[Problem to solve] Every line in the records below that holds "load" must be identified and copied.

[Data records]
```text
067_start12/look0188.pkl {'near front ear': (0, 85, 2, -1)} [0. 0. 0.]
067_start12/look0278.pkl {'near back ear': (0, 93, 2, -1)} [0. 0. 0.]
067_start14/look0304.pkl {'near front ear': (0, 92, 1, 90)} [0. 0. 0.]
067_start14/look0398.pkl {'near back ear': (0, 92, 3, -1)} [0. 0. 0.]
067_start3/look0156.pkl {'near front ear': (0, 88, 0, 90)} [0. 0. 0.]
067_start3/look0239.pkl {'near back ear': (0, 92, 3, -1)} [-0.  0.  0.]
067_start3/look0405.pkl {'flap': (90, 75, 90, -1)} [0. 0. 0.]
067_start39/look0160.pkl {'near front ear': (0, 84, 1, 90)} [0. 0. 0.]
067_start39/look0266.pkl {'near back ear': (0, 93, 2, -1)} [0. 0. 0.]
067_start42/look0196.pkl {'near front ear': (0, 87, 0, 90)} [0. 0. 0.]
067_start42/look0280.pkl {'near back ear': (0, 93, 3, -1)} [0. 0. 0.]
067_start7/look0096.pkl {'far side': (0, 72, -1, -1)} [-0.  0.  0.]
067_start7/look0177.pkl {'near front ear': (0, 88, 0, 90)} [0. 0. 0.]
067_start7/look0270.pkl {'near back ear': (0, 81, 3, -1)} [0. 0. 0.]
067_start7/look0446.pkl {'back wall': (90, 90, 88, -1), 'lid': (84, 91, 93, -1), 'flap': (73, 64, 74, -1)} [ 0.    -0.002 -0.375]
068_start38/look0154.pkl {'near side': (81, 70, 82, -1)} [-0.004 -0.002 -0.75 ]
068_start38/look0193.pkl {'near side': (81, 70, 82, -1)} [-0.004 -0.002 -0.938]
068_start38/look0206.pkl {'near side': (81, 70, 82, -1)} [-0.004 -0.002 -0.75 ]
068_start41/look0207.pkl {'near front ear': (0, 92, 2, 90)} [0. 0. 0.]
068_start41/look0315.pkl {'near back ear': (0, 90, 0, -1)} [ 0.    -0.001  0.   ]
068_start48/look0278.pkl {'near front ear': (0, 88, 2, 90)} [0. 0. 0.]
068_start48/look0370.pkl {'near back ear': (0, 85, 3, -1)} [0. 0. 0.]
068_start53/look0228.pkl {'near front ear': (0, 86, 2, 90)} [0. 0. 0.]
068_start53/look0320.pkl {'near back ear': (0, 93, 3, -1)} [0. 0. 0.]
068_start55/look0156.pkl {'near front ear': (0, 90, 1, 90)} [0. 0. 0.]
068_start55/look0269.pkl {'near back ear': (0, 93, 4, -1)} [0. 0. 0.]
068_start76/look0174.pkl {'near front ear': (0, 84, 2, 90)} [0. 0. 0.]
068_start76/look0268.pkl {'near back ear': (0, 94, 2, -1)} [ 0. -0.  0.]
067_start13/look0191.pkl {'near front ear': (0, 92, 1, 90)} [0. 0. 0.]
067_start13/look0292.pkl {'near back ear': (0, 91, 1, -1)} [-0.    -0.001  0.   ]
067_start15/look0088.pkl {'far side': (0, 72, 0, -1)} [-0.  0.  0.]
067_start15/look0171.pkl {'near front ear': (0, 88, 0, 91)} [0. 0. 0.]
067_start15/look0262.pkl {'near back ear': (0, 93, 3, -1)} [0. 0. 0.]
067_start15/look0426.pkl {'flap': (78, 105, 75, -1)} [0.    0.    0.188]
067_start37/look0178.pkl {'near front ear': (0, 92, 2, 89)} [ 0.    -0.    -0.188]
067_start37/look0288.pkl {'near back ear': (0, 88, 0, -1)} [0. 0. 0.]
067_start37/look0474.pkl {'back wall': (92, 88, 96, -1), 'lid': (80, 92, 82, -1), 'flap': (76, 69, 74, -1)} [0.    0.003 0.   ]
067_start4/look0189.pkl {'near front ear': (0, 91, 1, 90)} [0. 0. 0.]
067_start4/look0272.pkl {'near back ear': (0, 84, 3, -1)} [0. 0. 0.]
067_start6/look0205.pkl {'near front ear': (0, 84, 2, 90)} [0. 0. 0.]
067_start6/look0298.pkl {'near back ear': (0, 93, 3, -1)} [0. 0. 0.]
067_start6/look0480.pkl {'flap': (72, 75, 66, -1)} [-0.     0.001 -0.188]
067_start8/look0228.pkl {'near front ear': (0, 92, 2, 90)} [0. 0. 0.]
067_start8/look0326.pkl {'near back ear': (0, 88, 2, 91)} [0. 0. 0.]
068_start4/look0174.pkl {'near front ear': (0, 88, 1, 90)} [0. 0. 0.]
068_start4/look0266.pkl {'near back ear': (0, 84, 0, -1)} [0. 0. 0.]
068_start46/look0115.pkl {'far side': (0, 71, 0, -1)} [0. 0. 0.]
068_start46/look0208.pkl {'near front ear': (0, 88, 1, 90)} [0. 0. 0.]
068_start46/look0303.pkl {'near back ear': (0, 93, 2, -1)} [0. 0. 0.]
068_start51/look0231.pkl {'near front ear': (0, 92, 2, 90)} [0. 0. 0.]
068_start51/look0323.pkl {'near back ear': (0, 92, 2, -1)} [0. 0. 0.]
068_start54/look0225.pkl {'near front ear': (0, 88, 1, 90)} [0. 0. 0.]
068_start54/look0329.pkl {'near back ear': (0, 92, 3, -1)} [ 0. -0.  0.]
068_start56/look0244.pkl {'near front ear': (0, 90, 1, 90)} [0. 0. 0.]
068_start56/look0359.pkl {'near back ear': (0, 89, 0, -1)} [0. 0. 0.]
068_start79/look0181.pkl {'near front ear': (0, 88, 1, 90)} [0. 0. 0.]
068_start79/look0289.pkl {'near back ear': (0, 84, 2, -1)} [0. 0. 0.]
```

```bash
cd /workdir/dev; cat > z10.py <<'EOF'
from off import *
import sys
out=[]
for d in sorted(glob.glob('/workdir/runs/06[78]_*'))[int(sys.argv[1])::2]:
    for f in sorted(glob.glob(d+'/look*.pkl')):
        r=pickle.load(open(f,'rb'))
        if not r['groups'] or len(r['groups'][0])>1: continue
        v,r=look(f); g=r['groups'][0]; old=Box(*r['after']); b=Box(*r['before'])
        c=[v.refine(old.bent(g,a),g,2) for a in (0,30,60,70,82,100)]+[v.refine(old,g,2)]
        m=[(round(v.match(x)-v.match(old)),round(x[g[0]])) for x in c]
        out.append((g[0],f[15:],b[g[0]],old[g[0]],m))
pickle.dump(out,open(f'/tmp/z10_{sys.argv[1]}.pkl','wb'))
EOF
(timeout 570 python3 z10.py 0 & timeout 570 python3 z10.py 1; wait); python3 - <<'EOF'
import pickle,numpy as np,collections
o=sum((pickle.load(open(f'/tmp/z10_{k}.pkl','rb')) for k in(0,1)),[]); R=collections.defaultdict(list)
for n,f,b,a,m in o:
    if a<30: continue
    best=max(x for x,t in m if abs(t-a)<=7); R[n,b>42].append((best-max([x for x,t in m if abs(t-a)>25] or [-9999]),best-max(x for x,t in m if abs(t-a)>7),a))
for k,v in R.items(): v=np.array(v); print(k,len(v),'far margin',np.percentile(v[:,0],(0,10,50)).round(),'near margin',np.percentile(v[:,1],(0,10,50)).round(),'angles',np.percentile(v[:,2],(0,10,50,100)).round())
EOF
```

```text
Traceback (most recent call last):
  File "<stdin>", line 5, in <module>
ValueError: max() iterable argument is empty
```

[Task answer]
        r=pickle.load(open(f,'rb'))
o=sum((pickle.load(open(f'/tmp/z10_{k}.pkl','rb')) for k in(0,1)),[]); R=collections.defaultdict(list)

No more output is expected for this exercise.